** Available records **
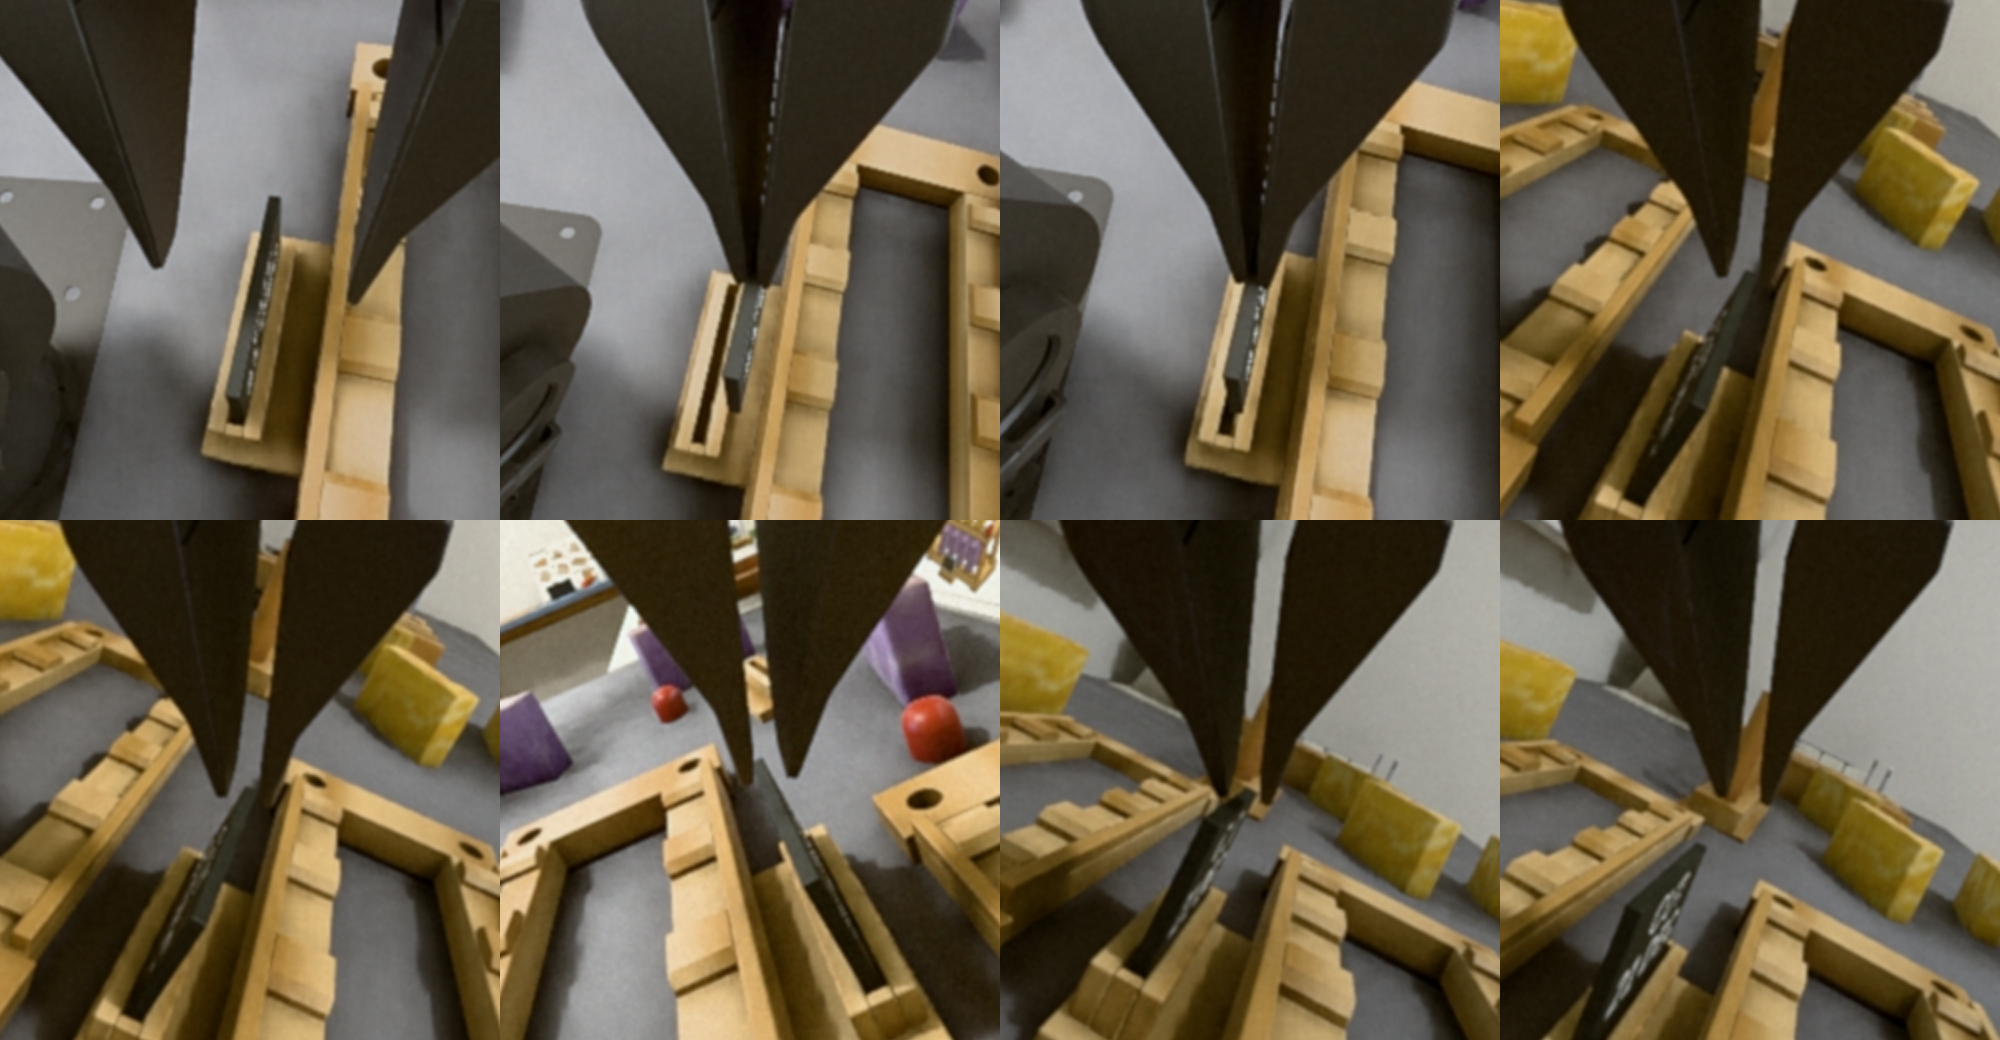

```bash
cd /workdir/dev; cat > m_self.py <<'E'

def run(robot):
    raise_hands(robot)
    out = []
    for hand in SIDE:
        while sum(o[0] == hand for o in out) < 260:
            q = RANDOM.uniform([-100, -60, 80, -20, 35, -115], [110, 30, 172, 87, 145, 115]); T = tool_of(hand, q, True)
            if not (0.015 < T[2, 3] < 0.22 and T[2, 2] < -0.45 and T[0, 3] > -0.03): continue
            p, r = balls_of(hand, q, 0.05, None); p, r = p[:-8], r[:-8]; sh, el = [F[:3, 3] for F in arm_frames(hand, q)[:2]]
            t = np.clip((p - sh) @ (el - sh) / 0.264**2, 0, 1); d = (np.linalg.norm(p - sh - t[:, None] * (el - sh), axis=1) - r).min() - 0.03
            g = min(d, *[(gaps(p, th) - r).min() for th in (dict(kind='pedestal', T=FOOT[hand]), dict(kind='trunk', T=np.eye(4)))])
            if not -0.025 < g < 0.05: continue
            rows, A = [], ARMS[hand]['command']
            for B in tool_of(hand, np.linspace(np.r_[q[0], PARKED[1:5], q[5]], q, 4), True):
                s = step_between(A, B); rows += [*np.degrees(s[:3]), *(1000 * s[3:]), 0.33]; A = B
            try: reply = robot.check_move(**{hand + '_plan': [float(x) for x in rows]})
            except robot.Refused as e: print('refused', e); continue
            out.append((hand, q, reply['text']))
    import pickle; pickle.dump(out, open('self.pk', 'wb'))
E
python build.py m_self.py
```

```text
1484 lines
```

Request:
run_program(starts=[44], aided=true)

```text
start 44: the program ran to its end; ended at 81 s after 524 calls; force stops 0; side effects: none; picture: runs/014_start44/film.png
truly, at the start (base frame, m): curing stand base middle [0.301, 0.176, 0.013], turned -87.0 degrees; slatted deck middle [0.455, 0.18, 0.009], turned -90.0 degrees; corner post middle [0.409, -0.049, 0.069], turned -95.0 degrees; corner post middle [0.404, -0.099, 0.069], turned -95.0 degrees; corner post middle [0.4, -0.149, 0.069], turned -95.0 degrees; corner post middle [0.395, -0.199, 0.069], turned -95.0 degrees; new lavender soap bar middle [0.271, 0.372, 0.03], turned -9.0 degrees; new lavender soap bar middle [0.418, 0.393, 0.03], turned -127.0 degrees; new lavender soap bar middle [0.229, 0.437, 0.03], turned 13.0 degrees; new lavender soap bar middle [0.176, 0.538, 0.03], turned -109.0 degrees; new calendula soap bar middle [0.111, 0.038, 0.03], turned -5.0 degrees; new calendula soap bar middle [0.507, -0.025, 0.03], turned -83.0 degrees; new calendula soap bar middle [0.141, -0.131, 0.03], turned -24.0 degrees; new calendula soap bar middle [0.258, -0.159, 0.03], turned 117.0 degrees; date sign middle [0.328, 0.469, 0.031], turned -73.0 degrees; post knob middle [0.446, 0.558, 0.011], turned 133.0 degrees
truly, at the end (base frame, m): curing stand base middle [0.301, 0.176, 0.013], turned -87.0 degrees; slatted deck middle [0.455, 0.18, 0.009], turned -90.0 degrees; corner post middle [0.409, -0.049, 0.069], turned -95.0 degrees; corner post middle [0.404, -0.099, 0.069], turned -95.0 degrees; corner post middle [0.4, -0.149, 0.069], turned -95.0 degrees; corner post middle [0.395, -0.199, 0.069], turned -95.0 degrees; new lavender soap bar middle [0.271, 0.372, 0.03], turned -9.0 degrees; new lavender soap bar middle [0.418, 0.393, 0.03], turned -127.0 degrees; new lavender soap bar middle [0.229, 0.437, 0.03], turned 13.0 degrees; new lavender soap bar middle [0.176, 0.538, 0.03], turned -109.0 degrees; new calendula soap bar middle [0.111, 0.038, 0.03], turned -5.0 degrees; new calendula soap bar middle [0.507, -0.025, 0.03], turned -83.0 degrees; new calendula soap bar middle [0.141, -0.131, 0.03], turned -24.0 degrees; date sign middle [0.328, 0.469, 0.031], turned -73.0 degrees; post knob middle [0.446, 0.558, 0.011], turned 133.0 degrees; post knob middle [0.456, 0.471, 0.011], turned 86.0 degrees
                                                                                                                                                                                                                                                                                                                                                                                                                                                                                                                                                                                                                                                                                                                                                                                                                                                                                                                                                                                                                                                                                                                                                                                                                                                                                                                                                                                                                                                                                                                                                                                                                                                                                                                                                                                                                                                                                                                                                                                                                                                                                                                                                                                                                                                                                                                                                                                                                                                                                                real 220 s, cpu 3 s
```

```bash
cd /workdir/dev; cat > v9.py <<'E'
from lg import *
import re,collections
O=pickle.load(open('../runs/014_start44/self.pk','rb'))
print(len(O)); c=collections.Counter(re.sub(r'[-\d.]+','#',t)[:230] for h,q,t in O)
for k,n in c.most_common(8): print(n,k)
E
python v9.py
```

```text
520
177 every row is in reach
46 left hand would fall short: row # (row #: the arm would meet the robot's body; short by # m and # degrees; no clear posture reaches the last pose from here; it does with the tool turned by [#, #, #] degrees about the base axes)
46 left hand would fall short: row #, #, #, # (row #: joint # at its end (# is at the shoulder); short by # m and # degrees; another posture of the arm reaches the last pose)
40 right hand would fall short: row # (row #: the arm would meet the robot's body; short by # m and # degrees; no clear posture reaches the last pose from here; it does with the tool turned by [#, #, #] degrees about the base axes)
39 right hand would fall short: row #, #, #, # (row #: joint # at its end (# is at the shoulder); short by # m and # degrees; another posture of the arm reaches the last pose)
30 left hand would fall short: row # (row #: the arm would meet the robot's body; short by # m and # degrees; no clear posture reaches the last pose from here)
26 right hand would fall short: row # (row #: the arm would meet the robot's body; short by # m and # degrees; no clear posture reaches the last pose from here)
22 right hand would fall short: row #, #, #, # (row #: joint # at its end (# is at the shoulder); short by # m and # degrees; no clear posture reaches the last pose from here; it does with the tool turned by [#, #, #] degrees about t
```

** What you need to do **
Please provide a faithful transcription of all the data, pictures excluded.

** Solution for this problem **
```bash
cd /workdir/dev; cat > m_self.py <<'E'

def run(robot):
    raise_hands(robot)
    out = []
    for hand in SIDE:
        while sum(o[0] == hand for o in out) < 260:
            q = RANDOM.uniform([-100, -60, 80, -20, 35, -115], [110, 30, 172, 87, 145, 115]); T = tool_of(hand, q, True)
            if not (0.015 < T[2, 3] < 0.22 and T[2, 2] < -0.45 and T[0, 3] > -0.03): continue
            p, r = balls_of(hand, q, 0.05, None); p, r = p[:-8], r[:-8]; sh, el = [F[:3, 3] for F in arm_frames(hand, q)[:2]]
            t = np.clip((p - sh) @ (el - sh) / 0.264**2, 0, 1); d = (np.linalg.norm(p - sh - t[:, None] * (el - sh), axis=1) - r).min() - 0.03
            g = min(d, *[(gaps(p, th) - r).min() for th in (dict(kind='pedestal', T=FOOT[hand]), dict(kind='trunk', T=np.eye(4)))])
            if not -0.025 < g < 0.05: continue
            rows, A = [], ARMS[hand]['command']
            for B in tool_of(hand, np.linspace(np.r_[q[0], PARKED[1:5], q[5]], q, 4), True):
                s = step_between(A, B); rows += [*np.degrees(s[:3]), *(1000 * s[3:]), 0.33]; A = B
            try: reply = robot.check_move(**{hand + '_plan': [float(x) for x in rows]})
            except robot.Refused as e: print('refused', e); continue
            out.append((hand, q, reply['text']))
    import pickle; pickle.dump(out, open('self.pk', 'wb'))
E
python build.py m_self.py
```

```text
1484 lines
```

Request:
run_program(starts=[44], aided=true)

```text
start 44: the program ran to its end; ended at 81 s after 524 calls; force stops 0; side effects: none; picture: runs/014_start44/film.png
truly, at the start (base frame, m): curing stand base middle [0.301, 0.176, 0.013], turned -87.0 degrees; slatted deck middle [0.455, 0.18, 0.009], turned -90.0 degrees; corner post middle [0.409, -0.049, 0.069], turned -95.0 degrees; corner post middle [0.404, -0.099, 0.069], turned -95.0 degrees; corner post middle [0.4, -0.149, 0.069], turned -95.0 degrees; corner post middle [0.395, -0.199, 0.069], turned -95.0 degrees; new lavender soap bar middle [0.271, 0.372, 0.03], turned -9.0 degrees; new lavender soap bar middle [0.418, 0.393, 0.03], turned -127.0 degrees; new lavender soap bar middle [0.229, 0.437, 0.03], turned 13.0 degrees; new lavender soap bar middle [0.176, 0.538, 0.03], turned -109.0 degrees; new calendula soap bar middle [0.111, 0.038, 0.03], turned -5.0 degrees; new calendula soap bar middle [0.507, -0.025, 0.03], turned -83.0 degrees; new calendula soap bar middle [0.141, -0.131, 0.03], turned -24.0 degrees; new calendula soap bar middle [0.258, -0.159, 0.03], turned 117.0 degrees; date sign middle [0.328, 0.469, 0.031], turned -73.0 degrees; post knob middle [0.446, 0.558, 0.011], turned 133.0 degrees
truly, at the end (base frame, m): curing stand base middle [0.301, 0.176, 0.013], turned -87.0 degrees; slatted deck middle [0.455, 0.18, 0.009], turned -90.0 degrees; corner post middle [0.409, -0.049, 0.069], turned -95.0 degrees; corner post middle [0.404, -0.099, 0.069], turned -95.0 degrees; corner post middle [0.4, -0.149, 0.069], turned -95.0 degrees; corner post middle [0.395, -0.199, 0.069], turned -95.0 degrees; new lavender soap bar middle [0.271, 0.372, 0.03], turned -9.0 degrees; new lavender soap bar middle [0.418, 0.393, 0.03], turned -127.0 degrees; new lavender soap bar middle [0.229, 0.437, 0.03], turned 13.0 degrees; new lavender soap bar middle [0.176, 0.538, 0.03], turned -109.0 degrees; new calendula soap bar middle [0.111, 0.038, 0.03], turned -5.0 degrees; new calendula soap bar middle [0.507, -0.025, 0.03], turned -83.0 degrees; new calendula soap bar middle [0.141, -0.131, 0.03], turned -24.0 degrees; date sign middle [0.328, 0.469, 0.031], turned -73.0 degrees; post knob middle [0.446, 0.558, 0.011], turned 133.0 degrees; post knob middle [0.456, 0.471, 0.011], turned 86.0 degrees
                                                                                                                                                                                                                                                                                                                                                                                                                                                                                                                                                                                                                                                                                                                                                                                                                                                                                                                                                                                                                                                                                                                                                                                                                                                                                                                                                                                                                                                                                                                                                                                                                                                                                                                                                                                                                                                                                                                                                                                                                                                                                                                                                                                                                                                                                                                                                                                                                                                                                                real 220 s, cpu 3 s
```

```bash
cd /workdir/dev; cat > v9.py <<'E'
from lg import *
import re,collections
O=pickle.load(open('../runs/014_start44/self.pk','rb'))
print(len(O)); c=collections.Counter(re.sub(r'[-\d.]+','#',t)[:230] for h,q,t in O)
for k,n in c.most_common(8): print(n,k)
E
python v9.py
```

```text
520
177 every row is in reach
46 left hand would fall short: row # (row #: the arm would meet the robot's body; short by # m and # degrees; no clear posture reaches the last pose from here; it does with the tool turned by [#, #, #] degrees about the base axes)
46 left hand would fall short: row #, #, #, # (row #: joint # at its end (# is at the shoulder); short by # m and # degrees; another posture of the arm reaches the last pose)
40 right hand would fall short: row # (row #: the arm would meet the robot's body; short by # m and # degrees; no clear posture reaches the last pose from here; it does with the tool turned by [#, #, #] degrees about the base axes)
39 right hand would fall short: row #, #, #, # (row #: joint # at its end (# is at the shoulder); short by # m and # degrees; another posture of the arm reaches the last pose)
30 left hand would fall short: row # (row #: the arm would meet the robot's body; short by # m and # degrees; no clear posture reaches the last pose from here)
26 right hand would fall short: row # (row #: the arm would meet the robot's body; short by # m and # degrees; no clear posture reaches the last pose from here)
22 right hand would fall short: row #, #, #, # (row #: joint # at its end (# is at the shoulder); short by # m and # degrees; no clear posture reaches the last pose from here; it does with the tool turned by [#, #, #] degrees about t
```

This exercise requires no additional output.